Nothing for NASA was ever free… except for gravity assists. Ordinarily, the agency could compensate for the meager speeds of heavy spacecraft by taking indirect flight paths and using planets encountered along the way to yank and shove the robotic pilgrim outward, inward, or onward. The laws of physics being immutable, and the salient numbers known, NASA’s orbital dynamicists could do this all day, running the numbers to sling spacecraft precisely, one planet to the next: free propulsion from Isaac Newton. It was incomparably the best bargain in space exploration.
But then television tabloid journalism got involved, and everything became complicated.

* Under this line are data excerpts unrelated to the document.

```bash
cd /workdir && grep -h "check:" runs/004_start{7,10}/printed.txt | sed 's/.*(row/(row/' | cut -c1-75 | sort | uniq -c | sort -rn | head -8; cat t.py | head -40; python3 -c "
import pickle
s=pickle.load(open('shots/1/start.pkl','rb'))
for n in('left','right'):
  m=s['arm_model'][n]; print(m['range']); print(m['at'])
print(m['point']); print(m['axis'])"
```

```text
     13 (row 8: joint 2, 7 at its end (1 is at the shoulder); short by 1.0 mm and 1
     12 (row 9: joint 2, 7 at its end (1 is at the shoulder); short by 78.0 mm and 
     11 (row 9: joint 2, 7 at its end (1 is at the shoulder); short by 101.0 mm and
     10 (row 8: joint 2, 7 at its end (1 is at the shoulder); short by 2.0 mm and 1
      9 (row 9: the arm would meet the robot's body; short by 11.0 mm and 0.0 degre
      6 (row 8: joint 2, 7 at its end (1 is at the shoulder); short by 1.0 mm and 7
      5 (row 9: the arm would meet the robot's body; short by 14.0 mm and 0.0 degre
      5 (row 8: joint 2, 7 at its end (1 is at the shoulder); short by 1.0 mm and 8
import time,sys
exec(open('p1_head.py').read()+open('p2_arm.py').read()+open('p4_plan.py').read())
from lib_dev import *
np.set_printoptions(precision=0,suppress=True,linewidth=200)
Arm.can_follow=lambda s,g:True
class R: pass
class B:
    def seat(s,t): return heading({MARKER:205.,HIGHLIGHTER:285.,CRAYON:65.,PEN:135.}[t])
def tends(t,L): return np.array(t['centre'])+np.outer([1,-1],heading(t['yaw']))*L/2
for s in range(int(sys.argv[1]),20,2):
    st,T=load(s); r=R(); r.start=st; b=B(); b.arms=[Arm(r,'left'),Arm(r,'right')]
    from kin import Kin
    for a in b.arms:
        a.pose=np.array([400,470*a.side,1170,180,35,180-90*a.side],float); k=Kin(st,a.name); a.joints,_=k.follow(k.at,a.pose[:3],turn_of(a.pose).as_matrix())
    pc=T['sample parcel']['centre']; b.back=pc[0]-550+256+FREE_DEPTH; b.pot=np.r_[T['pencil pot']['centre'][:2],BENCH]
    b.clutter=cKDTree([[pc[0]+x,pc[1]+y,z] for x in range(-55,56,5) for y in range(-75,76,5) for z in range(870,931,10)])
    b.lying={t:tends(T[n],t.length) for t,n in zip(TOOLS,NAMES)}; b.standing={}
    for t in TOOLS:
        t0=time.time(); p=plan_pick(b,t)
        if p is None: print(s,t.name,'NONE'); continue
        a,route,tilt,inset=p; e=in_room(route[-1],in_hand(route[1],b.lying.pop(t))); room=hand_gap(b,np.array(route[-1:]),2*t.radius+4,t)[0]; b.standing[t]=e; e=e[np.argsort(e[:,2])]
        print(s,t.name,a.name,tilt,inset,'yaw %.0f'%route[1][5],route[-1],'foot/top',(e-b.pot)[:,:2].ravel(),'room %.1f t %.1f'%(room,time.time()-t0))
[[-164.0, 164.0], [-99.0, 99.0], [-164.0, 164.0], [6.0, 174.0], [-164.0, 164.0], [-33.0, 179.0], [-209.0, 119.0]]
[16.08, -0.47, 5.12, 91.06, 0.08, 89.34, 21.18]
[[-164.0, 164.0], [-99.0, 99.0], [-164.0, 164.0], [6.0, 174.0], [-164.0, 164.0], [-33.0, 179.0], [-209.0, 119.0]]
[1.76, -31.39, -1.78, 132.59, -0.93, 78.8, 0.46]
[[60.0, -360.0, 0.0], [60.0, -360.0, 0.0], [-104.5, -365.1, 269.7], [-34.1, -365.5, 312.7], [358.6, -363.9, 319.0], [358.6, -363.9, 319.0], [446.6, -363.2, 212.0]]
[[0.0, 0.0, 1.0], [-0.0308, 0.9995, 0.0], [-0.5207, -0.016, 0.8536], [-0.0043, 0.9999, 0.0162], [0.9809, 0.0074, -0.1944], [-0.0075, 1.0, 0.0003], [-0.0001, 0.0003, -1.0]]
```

In 1997, while waiting at Cape Canaveral for liftoff, the Cassini mission was beset suddenly by political protest. Cassini carried three radioisotope thermoelectric generators, which were powered by the decay of plutonium 238. The plutonium wasn’t of the Back to the Future variety—a disquieting drop of Scary Substance Indeed into a homemade flux capacitor—but rather was stored in a ceramic form, wrapped in iridium, and caked in graphite. It could not corrode, or be obliterated by heat, or vaporize, or disintegrate as an aerosol, or dissolve in water. It was made to withstand not only the explosion of the rocket carrying it, but even a catastrophic reentry into Earth’s atmosphere. Because it couldn’t vaporize, in a disaster situation, no one would inadvertently breathe it in and develop superpowers or extra appendages. In fact, it was designed so that you could even eat the stuff. The human body could not absorb it.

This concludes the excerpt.